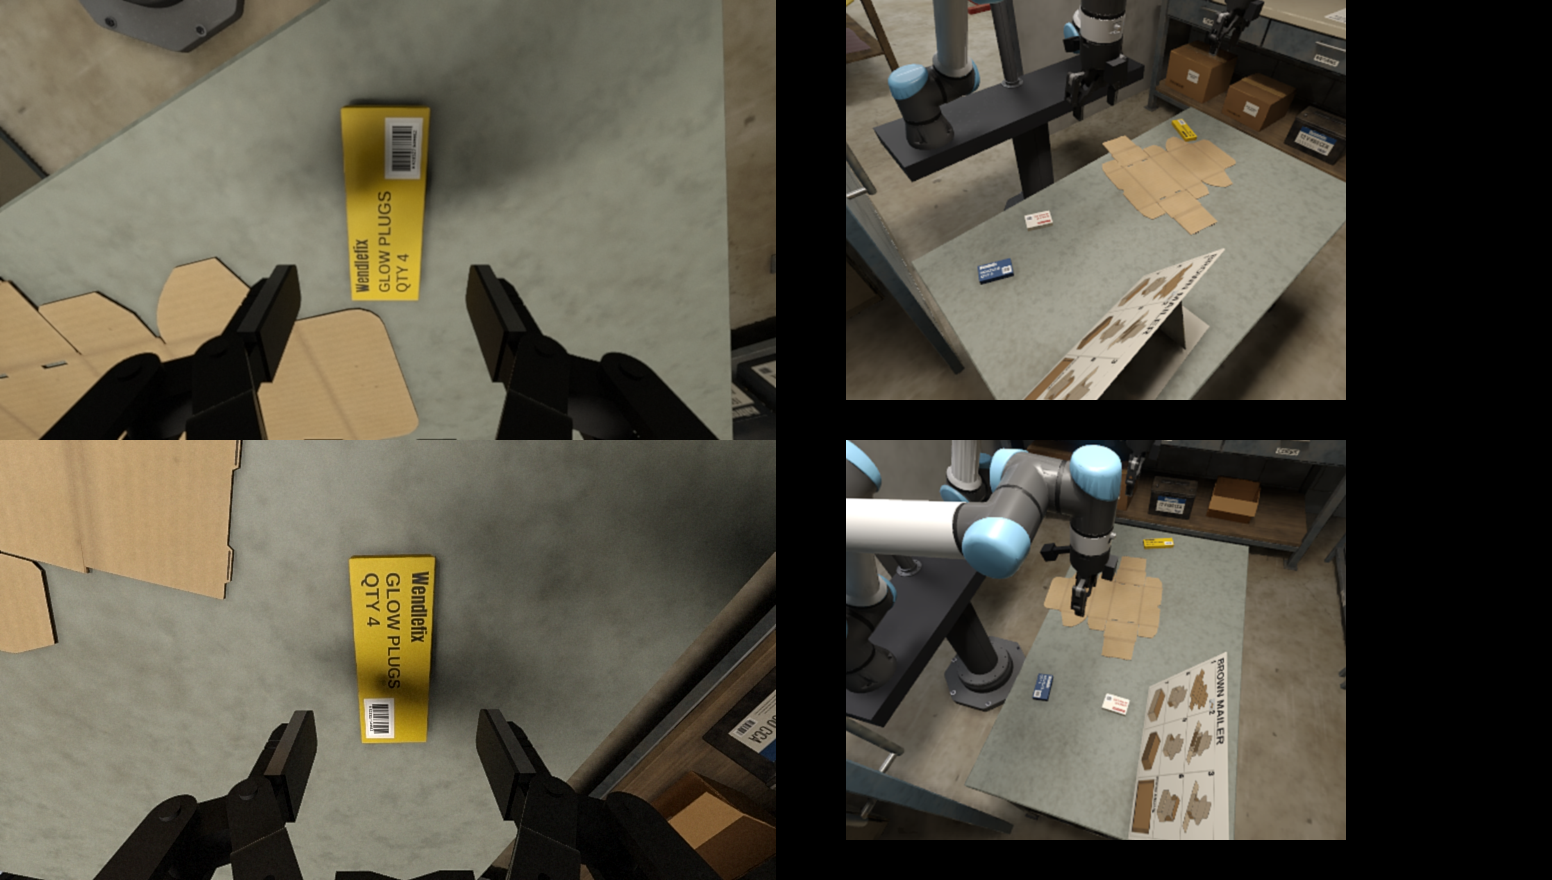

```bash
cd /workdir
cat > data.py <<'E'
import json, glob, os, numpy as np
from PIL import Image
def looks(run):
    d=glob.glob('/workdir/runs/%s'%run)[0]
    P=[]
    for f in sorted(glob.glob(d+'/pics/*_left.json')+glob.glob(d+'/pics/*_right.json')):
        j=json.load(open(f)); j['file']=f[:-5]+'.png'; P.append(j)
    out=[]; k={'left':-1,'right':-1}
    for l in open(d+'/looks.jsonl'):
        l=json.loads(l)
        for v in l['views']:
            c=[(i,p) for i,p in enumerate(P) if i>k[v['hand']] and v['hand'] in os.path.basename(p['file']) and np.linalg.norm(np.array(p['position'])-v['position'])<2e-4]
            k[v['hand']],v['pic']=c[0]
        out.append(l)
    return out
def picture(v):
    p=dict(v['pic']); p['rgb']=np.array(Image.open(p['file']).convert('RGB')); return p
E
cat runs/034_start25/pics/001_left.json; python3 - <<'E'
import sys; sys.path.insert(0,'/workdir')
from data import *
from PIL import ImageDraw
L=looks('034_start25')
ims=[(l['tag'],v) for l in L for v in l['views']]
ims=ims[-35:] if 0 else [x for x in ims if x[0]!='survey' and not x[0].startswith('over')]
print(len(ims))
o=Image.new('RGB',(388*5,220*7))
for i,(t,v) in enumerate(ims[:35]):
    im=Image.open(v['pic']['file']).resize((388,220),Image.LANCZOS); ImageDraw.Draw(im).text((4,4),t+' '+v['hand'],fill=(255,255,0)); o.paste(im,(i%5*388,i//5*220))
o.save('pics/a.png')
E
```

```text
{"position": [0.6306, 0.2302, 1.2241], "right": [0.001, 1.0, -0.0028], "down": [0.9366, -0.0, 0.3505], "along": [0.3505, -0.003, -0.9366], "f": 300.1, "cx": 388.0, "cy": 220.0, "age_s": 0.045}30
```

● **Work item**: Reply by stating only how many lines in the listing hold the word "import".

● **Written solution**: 5